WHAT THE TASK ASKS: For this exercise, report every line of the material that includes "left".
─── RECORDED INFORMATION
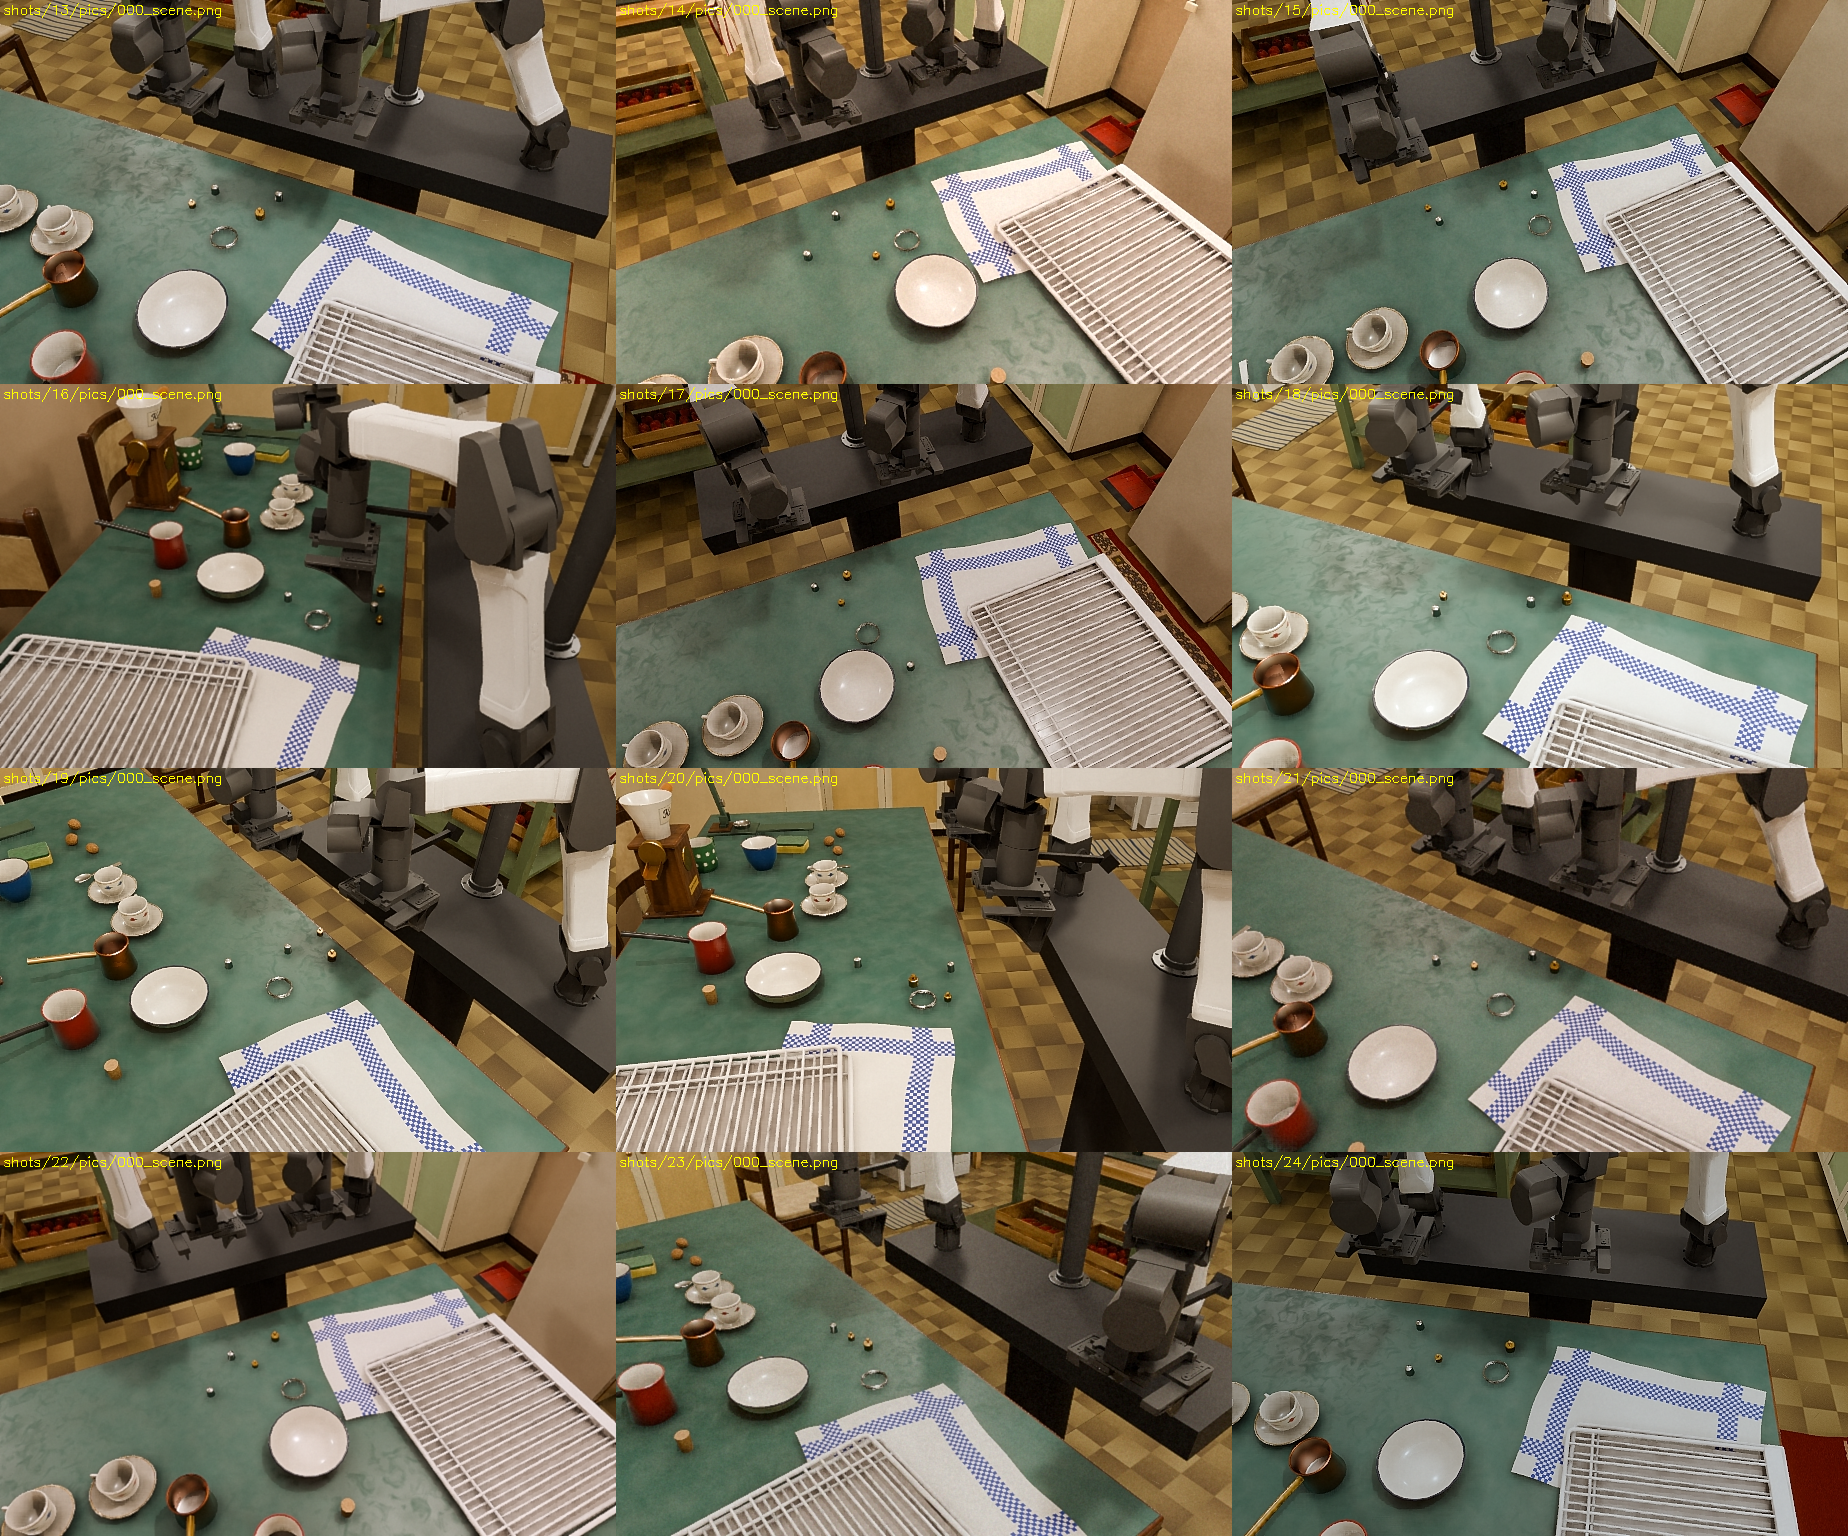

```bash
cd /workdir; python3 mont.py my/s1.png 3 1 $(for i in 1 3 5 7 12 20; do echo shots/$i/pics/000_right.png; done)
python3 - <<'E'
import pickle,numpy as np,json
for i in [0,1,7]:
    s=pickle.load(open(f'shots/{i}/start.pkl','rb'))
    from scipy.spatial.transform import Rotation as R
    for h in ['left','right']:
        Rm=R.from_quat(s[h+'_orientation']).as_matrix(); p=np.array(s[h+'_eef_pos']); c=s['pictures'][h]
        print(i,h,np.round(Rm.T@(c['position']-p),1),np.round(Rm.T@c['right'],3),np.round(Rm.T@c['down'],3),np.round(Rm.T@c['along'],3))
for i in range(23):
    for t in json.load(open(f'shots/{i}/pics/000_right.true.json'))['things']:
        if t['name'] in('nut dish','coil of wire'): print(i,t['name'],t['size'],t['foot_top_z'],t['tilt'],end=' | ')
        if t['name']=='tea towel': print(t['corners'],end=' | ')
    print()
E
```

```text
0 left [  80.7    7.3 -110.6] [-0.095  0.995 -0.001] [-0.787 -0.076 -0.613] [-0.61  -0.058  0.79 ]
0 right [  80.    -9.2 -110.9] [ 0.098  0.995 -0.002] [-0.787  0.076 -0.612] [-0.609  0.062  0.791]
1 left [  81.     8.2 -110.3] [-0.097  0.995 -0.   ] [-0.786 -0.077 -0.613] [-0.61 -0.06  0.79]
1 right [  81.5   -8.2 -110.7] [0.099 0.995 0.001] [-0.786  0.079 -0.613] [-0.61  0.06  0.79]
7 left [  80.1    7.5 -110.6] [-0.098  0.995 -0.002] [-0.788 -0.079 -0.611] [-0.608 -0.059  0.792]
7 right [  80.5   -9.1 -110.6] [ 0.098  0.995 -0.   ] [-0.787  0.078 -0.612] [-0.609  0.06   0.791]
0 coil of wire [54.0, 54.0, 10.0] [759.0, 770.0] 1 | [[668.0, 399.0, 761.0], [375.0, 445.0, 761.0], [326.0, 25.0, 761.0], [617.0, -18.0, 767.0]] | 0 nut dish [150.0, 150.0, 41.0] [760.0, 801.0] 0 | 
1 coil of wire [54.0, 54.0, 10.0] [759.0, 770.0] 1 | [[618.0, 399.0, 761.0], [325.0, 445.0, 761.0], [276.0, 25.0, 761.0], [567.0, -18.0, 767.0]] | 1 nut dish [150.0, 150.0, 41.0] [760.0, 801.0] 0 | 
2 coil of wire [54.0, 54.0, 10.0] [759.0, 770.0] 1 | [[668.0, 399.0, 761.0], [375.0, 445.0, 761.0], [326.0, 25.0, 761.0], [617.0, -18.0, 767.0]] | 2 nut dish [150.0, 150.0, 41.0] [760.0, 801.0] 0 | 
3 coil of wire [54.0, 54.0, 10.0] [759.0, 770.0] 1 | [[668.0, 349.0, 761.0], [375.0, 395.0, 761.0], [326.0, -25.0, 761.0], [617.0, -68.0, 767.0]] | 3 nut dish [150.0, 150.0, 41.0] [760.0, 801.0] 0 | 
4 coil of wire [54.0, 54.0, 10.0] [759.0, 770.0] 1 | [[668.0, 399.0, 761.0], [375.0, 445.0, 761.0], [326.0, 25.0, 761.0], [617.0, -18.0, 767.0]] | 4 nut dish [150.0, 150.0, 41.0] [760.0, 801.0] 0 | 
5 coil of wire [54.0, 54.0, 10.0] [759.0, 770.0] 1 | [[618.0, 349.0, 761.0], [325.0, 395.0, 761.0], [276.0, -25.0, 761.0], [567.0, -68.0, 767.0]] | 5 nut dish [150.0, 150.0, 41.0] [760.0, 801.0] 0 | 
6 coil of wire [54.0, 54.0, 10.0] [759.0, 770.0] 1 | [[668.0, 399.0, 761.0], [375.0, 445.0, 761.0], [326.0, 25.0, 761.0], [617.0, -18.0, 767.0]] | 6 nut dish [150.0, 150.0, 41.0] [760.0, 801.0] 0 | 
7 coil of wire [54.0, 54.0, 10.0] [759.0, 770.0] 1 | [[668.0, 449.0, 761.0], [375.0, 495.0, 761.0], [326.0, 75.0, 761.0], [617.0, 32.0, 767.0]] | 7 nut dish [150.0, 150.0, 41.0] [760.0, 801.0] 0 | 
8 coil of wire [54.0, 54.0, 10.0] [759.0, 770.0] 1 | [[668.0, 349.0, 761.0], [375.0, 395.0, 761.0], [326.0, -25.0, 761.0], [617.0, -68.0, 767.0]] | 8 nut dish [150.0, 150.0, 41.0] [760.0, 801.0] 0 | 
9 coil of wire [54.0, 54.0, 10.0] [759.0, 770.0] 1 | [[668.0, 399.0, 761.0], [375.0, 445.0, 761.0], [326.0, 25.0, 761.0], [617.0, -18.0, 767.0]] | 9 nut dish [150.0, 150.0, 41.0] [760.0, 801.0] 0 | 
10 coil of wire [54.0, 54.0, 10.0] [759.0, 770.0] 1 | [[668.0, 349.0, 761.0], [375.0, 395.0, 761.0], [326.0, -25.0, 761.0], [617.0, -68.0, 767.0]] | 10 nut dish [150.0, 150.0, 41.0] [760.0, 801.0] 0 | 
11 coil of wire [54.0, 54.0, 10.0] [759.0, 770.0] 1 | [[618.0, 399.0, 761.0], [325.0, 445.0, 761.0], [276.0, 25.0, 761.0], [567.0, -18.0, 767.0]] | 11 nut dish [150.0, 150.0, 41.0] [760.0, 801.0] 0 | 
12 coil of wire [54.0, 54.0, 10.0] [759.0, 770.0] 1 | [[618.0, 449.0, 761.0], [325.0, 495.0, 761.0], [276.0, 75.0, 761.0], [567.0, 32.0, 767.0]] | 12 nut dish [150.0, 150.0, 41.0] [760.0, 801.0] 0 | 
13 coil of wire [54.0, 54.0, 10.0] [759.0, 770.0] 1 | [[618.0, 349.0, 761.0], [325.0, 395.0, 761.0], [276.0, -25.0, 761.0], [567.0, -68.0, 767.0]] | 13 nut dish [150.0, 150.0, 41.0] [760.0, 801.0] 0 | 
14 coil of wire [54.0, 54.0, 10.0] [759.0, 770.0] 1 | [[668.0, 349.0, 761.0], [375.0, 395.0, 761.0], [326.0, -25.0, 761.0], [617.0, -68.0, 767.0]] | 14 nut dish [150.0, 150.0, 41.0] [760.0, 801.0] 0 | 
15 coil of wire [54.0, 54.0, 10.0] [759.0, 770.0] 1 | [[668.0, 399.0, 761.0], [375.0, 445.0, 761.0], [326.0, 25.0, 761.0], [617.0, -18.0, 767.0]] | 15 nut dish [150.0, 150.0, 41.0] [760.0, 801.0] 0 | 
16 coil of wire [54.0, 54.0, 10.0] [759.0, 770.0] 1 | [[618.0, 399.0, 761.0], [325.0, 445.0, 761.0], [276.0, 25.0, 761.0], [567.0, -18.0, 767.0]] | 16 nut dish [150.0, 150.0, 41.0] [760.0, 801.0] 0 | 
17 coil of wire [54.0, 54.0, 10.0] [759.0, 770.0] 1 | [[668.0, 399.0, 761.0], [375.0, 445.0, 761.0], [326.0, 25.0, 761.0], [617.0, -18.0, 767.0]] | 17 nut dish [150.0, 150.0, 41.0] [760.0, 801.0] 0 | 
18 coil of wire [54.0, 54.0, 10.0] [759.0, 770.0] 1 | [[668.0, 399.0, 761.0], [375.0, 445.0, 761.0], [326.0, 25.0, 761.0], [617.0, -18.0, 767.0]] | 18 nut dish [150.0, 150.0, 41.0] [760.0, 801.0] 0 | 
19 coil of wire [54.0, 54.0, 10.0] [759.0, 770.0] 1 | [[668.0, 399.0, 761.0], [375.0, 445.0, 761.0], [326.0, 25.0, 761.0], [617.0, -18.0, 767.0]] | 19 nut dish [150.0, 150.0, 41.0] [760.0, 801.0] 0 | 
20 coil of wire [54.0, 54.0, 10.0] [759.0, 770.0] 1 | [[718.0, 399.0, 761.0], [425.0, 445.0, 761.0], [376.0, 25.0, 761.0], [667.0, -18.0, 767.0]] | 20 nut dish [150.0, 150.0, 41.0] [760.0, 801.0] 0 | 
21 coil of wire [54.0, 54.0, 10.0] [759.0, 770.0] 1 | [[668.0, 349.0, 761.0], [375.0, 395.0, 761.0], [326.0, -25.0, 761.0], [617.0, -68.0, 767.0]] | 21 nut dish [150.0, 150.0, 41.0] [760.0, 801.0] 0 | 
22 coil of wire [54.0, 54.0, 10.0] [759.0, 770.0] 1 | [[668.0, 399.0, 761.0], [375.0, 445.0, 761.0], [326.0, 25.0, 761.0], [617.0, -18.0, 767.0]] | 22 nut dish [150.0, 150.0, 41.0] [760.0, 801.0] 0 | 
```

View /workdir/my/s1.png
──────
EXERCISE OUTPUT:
    for h in ['left','right']:
0 left [  80.7    7.3 -110.6] [-0.095  0.995 -0.001] [-0.787 -0.076 -0.613] [-0.61  -0.058  0.79 ]
1 left [  81.     8.2 -110.3] [-0.097  0.995 -0.   ] [-0.786 -0.077 -0.613] [-0.61 -0.06  0.79]
7 left [  80.1    7.5 -110.6] [-0.098  0.995 -0.002] [-0.788 -0.079 -0.611] [-0.608 -0.059  0.792]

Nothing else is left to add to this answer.